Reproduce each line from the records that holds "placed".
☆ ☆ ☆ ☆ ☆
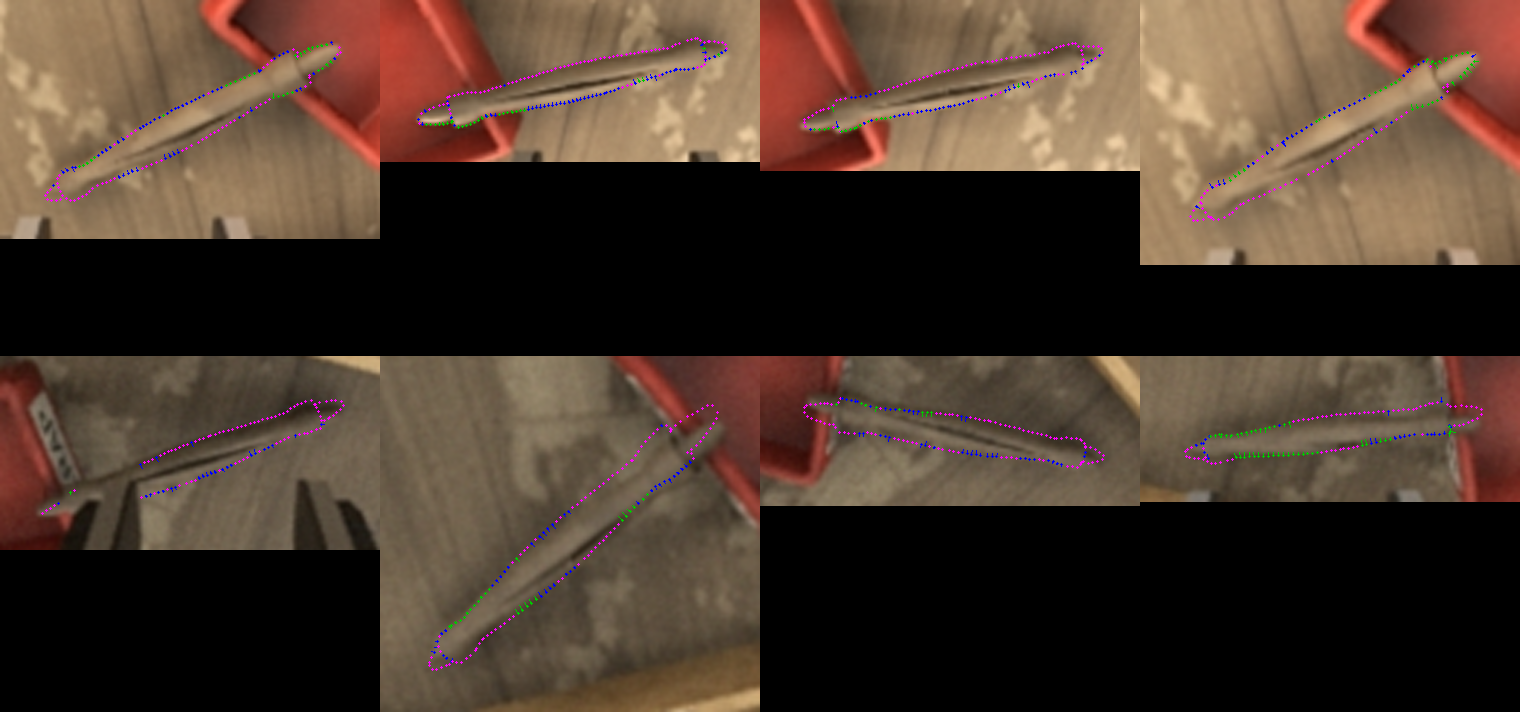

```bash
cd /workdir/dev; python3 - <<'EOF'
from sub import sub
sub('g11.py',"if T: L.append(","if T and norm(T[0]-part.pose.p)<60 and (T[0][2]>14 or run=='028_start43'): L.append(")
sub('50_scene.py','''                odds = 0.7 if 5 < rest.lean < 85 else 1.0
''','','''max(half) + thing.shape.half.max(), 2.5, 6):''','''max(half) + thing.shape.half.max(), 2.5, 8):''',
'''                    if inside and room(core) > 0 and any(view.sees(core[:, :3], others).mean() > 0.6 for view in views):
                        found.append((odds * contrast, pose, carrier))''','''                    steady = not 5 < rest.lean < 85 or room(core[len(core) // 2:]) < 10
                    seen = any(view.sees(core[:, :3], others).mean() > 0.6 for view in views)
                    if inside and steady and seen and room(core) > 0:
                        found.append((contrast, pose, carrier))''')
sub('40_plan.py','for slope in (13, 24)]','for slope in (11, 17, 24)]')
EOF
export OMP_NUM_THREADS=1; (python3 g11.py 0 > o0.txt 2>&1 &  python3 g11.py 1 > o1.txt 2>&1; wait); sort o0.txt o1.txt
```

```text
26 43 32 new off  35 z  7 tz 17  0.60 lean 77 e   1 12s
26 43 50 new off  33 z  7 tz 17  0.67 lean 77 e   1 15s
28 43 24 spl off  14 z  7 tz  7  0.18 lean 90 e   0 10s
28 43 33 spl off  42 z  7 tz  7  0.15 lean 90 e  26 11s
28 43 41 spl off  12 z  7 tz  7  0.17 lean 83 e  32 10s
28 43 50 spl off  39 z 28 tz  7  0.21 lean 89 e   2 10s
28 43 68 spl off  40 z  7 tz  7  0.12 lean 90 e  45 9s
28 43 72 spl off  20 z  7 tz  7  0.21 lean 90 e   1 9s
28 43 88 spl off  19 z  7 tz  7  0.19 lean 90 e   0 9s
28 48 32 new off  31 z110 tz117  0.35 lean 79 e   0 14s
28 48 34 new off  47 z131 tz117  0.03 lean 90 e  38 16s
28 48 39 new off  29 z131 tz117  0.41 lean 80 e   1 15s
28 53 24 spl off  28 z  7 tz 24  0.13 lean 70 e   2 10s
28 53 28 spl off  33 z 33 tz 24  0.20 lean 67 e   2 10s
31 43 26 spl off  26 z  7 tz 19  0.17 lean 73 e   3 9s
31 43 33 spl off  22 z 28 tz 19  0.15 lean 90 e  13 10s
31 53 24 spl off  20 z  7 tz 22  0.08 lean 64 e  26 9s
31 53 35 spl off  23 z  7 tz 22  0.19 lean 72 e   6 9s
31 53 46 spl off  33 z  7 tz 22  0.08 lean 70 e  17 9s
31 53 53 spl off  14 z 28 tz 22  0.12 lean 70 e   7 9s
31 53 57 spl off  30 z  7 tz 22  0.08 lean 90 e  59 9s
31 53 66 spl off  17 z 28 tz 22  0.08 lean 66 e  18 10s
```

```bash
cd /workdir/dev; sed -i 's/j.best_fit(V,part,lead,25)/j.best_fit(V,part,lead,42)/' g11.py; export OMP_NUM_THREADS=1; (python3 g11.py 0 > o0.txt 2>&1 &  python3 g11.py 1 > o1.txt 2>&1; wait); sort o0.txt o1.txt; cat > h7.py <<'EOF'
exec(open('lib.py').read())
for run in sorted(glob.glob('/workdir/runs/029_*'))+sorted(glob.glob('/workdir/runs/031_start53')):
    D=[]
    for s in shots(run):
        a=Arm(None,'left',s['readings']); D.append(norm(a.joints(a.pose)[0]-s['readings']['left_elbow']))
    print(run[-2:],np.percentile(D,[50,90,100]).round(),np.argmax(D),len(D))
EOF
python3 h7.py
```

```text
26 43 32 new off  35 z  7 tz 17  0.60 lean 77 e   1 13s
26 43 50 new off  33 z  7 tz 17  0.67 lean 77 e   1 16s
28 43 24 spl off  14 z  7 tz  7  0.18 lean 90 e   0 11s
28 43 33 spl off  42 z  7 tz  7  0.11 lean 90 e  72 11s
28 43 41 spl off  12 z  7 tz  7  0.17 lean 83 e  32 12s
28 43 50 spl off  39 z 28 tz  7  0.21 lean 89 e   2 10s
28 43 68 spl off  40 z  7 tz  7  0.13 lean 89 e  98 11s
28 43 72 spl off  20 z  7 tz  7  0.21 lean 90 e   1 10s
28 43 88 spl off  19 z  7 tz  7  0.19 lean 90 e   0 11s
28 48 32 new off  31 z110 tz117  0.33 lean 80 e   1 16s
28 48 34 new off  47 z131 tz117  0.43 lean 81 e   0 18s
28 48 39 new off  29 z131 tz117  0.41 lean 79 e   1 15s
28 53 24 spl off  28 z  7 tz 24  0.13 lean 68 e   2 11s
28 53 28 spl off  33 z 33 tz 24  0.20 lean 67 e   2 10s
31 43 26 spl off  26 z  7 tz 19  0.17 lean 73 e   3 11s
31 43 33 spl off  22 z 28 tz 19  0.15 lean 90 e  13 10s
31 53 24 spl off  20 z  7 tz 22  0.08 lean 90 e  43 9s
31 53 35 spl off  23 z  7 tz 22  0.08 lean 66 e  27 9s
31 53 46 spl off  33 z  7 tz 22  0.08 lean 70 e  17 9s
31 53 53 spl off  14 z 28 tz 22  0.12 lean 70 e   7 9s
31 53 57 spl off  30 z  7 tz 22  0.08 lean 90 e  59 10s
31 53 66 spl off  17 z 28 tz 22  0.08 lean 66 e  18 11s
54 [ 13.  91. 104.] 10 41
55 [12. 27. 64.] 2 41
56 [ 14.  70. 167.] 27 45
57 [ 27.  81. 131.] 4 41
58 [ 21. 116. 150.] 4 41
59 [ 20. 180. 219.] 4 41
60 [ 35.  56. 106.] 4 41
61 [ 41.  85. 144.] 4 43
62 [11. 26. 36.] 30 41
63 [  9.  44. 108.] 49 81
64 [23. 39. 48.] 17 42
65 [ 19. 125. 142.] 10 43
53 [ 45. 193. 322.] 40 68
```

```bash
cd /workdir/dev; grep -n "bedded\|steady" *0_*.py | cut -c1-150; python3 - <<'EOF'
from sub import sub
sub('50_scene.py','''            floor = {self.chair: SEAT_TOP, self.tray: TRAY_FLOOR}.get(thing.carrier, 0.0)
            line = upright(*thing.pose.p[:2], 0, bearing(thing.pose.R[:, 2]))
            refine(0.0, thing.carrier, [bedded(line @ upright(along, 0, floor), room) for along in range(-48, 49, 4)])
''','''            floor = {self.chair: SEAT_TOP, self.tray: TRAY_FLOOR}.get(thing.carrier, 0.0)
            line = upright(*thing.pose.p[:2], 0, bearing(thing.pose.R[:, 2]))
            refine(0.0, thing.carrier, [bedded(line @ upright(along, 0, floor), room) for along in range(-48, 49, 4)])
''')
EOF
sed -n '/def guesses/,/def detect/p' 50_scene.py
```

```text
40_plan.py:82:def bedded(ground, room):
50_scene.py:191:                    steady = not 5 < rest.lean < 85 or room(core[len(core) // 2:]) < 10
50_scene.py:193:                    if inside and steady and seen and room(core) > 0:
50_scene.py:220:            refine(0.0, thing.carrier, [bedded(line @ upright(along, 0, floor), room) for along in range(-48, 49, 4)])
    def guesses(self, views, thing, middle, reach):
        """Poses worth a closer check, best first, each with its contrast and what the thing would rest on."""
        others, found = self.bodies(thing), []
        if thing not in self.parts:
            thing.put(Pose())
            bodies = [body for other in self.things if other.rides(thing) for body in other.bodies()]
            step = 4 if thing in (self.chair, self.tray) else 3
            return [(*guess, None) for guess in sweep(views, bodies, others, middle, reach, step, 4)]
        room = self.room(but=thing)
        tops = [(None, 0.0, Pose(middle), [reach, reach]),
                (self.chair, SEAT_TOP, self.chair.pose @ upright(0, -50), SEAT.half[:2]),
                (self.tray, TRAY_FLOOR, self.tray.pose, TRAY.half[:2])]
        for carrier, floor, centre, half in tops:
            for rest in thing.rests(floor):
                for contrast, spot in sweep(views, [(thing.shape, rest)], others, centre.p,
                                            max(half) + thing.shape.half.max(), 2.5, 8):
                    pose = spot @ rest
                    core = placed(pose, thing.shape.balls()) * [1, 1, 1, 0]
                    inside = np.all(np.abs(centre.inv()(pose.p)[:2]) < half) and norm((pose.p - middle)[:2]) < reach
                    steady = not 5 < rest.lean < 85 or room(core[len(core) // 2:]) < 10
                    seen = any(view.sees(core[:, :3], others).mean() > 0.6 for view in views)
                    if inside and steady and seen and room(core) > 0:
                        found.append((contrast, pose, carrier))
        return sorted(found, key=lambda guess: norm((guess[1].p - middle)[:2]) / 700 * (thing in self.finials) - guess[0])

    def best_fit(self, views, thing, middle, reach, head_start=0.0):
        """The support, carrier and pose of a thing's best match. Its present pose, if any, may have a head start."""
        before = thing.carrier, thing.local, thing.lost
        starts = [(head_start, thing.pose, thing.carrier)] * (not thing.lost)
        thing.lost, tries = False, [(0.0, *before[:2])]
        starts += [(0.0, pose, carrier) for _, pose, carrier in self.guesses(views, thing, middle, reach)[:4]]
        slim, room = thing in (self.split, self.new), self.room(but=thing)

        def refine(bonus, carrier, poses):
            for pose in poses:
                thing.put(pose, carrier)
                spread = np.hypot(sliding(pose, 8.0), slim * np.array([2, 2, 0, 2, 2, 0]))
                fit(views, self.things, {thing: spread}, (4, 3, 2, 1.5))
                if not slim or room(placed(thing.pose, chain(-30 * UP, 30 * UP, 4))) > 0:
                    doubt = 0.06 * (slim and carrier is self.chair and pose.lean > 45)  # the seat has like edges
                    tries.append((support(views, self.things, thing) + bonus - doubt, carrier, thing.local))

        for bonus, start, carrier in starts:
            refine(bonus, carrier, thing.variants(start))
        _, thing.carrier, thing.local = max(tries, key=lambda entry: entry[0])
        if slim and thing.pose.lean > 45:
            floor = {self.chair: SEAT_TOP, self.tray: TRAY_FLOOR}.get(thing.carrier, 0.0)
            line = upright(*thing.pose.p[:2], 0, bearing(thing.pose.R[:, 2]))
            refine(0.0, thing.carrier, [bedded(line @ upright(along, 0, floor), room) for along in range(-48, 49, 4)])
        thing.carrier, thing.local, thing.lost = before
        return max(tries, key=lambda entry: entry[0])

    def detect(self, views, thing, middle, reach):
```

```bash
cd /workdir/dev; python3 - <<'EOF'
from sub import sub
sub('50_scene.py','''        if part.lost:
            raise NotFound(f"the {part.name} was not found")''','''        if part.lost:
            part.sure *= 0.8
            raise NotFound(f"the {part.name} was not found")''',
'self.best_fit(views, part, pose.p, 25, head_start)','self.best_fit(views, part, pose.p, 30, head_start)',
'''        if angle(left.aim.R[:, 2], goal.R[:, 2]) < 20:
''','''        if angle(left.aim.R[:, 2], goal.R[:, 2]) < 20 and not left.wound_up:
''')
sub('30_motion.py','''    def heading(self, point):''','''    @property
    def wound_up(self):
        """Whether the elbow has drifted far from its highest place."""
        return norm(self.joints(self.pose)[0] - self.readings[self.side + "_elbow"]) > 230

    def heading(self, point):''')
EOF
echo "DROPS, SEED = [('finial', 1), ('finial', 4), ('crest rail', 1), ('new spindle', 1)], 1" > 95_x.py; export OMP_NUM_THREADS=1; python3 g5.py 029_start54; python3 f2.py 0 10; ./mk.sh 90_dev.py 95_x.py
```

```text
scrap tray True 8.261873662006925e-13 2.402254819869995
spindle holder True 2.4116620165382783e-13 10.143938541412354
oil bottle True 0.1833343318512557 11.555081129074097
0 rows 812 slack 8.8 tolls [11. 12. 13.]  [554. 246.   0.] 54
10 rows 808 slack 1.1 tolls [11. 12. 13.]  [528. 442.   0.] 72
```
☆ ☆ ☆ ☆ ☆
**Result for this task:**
                    core = placed(pose, thing.shape.balls()) * [1, 1, 1, 0]
                if not slim or room(placed(thing.pose, chain(-30 * UP, 30 * UP, 4))) > 0:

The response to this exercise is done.